The plaintiff Summers on the day the contract was made assigned to the plaintiff Peterson, by way of security for £100 borrowed, all his rights under the contract including rights to the deposit, and other moneys payable by the Commonwealth. He gave no notification of this to the Department. He had no quarry of his own, but had previously inspected for the Commonwealth, and favourably reported on, the marble in a quarry near Orange, called "Caleula," belonging to a man named Walker. On 28th February he entered into an agreement with Walker for the supply to him (Summers) of the marble necessary to carry out the contract with the Government. Walker's price to Summers was 8s. a cubic foot in the rough. Walker had several blocks of various sizes already quarried, but these blocks had to be cut or sawn down in order to meet the Commonwealth requirements. Eight of these blocks as they were in the quarry were delivered by Walker to Summers, and by Summers were tendered to the Government.
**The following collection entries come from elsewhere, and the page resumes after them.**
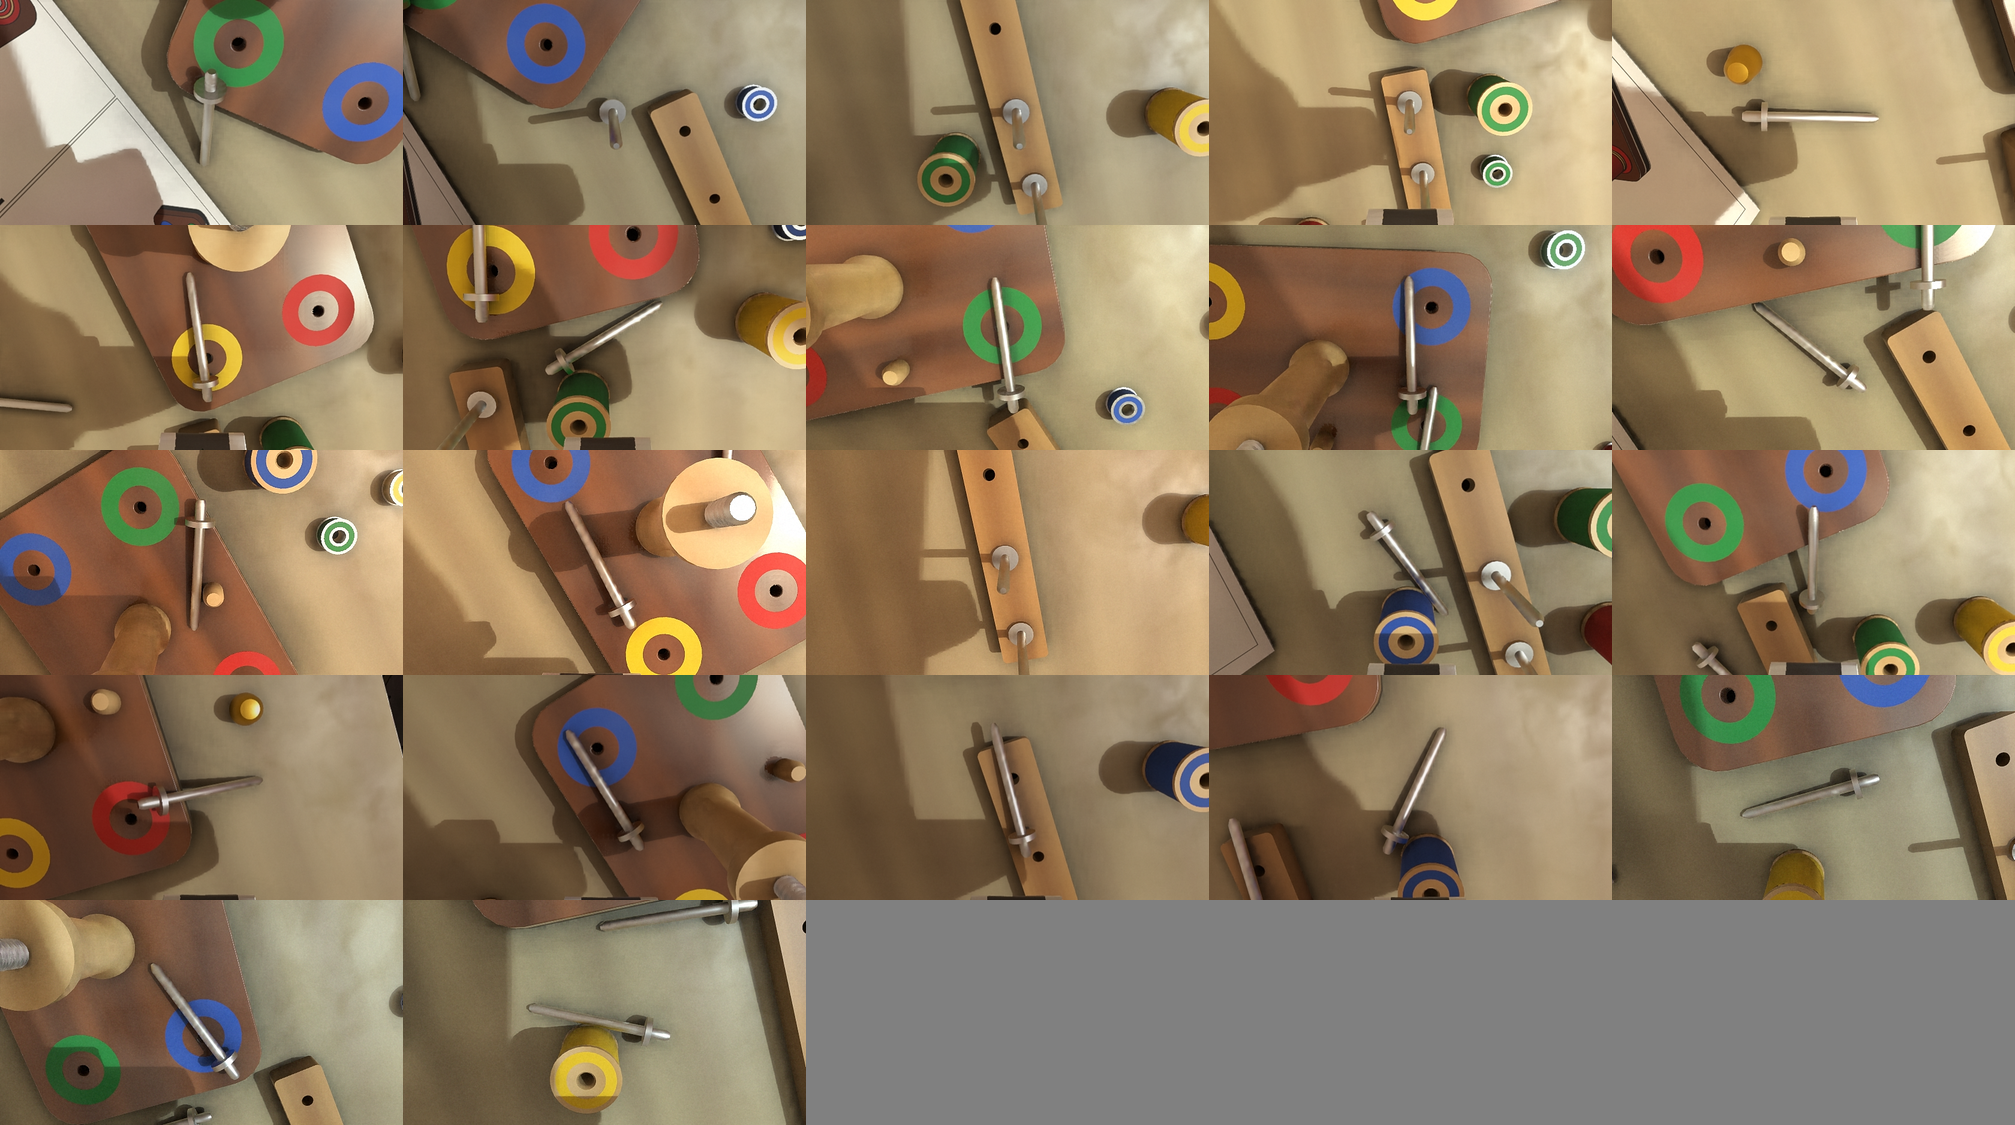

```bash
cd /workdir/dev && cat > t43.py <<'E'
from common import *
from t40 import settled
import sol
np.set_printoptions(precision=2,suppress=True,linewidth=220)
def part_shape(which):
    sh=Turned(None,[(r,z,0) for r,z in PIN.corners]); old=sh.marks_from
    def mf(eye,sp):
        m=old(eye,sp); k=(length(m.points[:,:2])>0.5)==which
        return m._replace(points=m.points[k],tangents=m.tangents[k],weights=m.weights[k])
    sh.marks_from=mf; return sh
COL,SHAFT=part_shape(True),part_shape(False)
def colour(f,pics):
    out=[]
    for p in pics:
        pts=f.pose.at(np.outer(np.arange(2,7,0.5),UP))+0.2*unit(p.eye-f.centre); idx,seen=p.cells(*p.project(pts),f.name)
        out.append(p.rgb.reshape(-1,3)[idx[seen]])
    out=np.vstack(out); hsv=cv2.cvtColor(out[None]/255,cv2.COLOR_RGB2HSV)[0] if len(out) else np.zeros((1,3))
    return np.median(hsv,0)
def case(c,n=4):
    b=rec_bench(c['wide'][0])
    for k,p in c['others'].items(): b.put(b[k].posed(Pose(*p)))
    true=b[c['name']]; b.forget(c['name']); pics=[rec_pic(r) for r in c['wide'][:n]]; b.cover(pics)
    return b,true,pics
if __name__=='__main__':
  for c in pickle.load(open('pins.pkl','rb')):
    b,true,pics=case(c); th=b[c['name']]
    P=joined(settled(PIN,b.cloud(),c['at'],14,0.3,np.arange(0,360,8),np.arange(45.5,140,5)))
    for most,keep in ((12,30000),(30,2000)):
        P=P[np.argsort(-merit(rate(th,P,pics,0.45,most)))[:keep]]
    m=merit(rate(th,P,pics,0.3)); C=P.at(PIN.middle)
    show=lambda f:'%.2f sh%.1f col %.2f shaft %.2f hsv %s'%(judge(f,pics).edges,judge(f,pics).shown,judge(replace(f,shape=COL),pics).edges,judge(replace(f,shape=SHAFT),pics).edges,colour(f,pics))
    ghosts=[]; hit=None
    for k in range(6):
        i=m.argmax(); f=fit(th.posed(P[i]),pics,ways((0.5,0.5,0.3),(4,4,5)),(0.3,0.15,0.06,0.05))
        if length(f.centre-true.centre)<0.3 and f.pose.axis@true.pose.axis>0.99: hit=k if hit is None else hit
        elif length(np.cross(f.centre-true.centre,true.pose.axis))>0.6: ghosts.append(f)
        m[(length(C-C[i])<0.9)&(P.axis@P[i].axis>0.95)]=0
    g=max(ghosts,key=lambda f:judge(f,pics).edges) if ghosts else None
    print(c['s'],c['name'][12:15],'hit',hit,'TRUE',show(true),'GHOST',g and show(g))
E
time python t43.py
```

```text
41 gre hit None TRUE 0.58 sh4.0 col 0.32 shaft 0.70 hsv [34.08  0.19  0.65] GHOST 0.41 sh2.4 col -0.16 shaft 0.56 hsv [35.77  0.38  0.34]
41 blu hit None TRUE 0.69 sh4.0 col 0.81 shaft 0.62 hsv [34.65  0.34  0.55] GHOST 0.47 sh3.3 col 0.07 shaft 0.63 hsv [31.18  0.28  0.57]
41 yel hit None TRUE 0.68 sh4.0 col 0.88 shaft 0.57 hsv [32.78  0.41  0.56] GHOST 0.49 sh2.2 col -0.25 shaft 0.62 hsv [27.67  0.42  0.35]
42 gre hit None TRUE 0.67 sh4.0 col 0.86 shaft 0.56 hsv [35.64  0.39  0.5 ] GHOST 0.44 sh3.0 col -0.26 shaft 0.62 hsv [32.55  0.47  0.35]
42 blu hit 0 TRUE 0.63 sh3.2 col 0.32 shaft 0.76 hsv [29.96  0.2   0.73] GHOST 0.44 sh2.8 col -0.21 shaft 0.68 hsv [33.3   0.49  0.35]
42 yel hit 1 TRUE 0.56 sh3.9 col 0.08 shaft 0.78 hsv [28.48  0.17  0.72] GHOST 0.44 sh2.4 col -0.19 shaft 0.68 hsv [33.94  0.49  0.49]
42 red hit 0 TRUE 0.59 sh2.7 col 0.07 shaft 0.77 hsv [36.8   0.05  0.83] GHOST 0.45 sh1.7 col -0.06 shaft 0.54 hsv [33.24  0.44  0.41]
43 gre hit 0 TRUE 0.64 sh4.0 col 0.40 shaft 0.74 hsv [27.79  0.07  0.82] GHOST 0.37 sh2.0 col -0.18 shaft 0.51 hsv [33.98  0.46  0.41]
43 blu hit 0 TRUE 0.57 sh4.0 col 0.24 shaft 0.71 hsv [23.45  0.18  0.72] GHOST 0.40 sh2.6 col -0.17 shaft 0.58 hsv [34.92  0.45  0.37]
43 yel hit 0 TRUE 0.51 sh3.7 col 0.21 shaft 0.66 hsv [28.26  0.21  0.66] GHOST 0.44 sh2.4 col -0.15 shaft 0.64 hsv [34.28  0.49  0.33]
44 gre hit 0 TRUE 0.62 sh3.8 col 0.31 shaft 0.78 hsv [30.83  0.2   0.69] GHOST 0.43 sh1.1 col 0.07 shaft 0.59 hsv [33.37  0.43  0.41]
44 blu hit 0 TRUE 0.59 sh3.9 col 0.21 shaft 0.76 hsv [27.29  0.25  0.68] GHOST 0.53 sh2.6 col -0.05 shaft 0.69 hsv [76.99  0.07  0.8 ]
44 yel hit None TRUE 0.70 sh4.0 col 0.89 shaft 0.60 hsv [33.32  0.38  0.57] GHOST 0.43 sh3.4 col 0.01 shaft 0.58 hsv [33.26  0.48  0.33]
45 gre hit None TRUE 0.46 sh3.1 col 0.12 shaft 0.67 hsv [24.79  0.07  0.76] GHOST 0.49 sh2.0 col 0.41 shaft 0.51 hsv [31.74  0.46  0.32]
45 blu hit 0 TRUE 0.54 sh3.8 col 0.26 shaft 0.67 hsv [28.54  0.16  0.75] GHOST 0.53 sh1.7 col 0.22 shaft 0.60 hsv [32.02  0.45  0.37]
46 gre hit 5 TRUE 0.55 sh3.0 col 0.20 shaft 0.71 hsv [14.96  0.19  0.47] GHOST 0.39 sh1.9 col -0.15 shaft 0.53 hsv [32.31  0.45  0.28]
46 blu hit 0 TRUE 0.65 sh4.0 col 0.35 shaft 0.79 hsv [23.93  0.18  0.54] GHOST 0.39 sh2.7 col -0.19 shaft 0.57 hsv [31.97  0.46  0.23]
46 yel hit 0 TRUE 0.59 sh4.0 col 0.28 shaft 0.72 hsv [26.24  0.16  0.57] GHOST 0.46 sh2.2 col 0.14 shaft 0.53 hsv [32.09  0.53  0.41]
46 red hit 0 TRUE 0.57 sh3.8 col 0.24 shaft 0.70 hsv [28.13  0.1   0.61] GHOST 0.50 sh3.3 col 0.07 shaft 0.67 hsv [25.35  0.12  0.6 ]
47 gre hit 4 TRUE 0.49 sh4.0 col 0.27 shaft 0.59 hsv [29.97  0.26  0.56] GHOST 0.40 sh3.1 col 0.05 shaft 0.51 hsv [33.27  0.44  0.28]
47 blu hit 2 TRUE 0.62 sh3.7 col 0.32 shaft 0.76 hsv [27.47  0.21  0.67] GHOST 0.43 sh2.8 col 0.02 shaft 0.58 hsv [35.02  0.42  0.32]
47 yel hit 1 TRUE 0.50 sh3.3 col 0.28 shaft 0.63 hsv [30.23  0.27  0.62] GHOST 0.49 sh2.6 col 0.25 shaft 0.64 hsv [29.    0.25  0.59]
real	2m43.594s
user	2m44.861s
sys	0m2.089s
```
The only change effected by Summers in their condition was to mark on their surfaces, partly by slightly incised marks covered with red paint and partly by paint alone, the places where, if divided, these blocks would, in Summers' opinion, produce blocks of the size stipulated in the schedule.
The main contest between the parties is whether, as the defendant contends, the contract required Summers to deliver "blocks" of the scheduled size, modified only by the provision in the specification that they should be full enough to bear working and polishing in London and still measure the scheduled sizes, or whether, as the plaintiff Summers contends, it permitted him to deliver blocks from which a number, and as I understand the contention any number, of the schedule size blocks could be cut, the number only being limited by what might be considered reasonable. A great deal of evidence was given by the plaintiff Summers partly under the guise of "trade usage," and partly under the name of "reasonable inference" from the words in the deed, as showing the necessary or proper way of sending marble to London for the purpose. Trade usage has not been pleaded, but no objection was raised to the evidence on that ground. More serious objections, however, exist. First, the plaintiff Summers admits he is not in the trade. He knows nothing about any trade usage in Australia. The evidence he gives is not in any case sufficient to establish a trade usage so as to affect the defendant even if the plaintiff were qualified. To be sufficient the trade usage must "appear to be so well known and acquiesced in, that it may be reasonably presumed to have been an ingredient tacitly imported by the parties into their contract." (Juggomohun Ghose v. Manickchund[1].) That does not appear. But, further, no such implication can ever be made where there is any written clause which is inconsistent with it to such an extent as impliedly to exclude it (Tucker v. Linger[2]). The express terms of the contract are quite inconsistent with the plaintiff's contention. His learned counsel urged strenuously that, as the evidence was all one way as to the convenience and business propriety of sending the large blocks to London to be there sawn into the requisite sizes, I should assume that that was the intention of the parties to the contract, because they must be assumed to be contracting for what was a reasonable mode of performance. But when the terms of the contract are examined the document cannot be controlled by the evidence referred to.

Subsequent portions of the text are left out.